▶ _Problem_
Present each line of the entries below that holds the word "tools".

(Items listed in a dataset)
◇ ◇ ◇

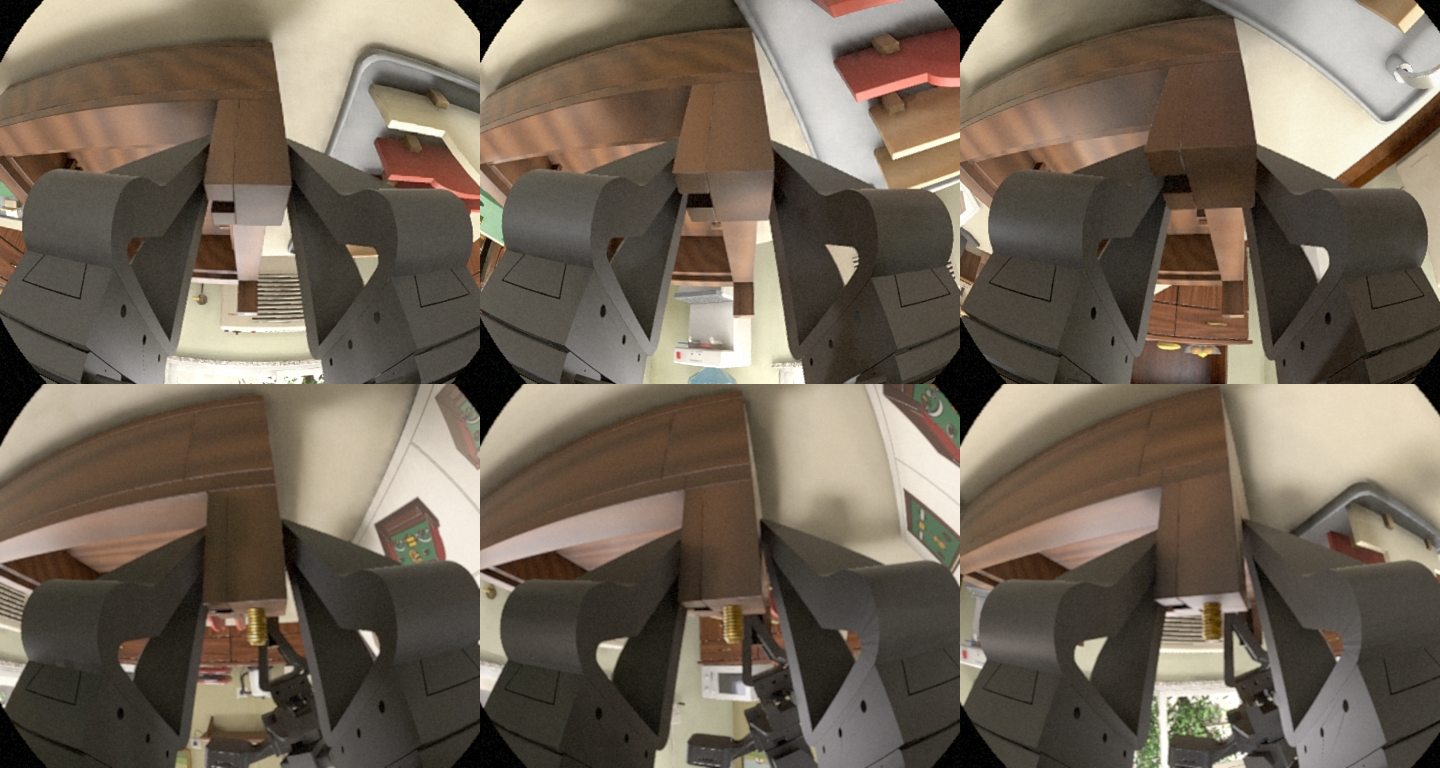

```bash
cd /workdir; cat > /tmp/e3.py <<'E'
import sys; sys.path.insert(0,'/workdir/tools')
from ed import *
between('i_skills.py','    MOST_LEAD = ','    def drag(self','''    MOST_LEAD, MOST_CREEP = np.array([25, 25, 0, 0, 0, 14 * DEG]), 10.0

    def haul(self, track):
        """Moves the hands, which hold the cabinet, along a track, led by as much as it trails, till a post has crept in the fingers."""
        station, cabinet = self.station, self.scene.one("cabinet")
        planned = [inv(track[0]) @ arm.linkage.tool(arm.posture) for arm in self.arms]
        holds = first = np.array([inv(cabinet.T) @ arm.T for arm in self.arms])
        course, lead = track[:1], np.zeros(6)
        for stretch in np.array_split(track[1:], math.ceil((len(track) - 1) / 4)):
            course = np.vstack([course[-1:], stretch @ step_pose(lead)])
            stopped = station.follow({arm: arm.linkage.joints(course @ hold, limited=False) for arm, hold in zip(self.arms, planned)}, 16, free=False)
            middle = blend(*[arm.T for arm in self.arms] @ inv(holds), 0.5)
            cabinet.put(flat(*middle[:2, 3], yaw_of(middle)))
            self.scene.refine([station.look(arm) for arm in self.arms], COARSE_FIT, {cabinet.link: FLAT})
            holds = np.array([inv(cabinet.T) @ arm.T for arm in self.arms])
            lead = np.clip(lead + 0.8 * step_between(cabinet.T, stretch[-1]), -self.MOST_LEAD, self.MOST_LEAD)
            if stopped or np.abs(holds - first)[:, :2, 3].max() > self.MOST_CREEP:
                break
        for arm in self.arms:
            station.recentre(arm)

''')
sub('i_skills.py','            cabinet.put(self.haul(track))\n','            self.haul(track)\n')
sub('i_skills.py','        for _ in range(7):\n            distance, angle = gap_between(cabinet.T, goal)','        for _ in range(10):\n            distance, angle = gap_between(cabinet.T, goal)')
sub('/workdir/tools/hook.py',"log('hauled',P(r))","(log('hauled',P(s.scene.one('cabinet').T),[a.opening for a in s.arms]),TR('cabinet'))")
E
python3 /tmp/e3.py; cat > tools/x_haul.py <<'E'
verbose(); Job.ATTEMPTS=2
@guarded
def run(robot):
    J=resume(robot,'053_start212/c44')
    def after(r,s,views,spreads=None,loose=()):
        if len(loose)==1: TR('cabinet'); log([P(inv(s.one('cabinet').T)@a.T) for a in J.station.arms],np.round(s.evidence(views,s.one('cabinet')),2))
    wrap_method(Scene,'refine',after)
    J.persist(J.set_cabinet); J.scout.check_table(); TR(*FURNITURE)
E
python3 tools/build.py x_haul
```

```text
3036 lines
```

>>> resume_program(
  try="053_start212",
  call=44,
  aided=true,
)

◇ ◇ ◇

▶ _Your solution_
import sys; sys.path.insert(0,'/workdir/tools')
sub('/workdir/tools/hook.py',"log('hauled',P(r))","(log('hauled',P(s.scene.one('cabinet').T),[a.opening for a in s.arms]),TR('cabinet'))")
python3 /tmp/e3.py; cat > tools/x_haul.py <<'E'
python3 tools/build.py x_haul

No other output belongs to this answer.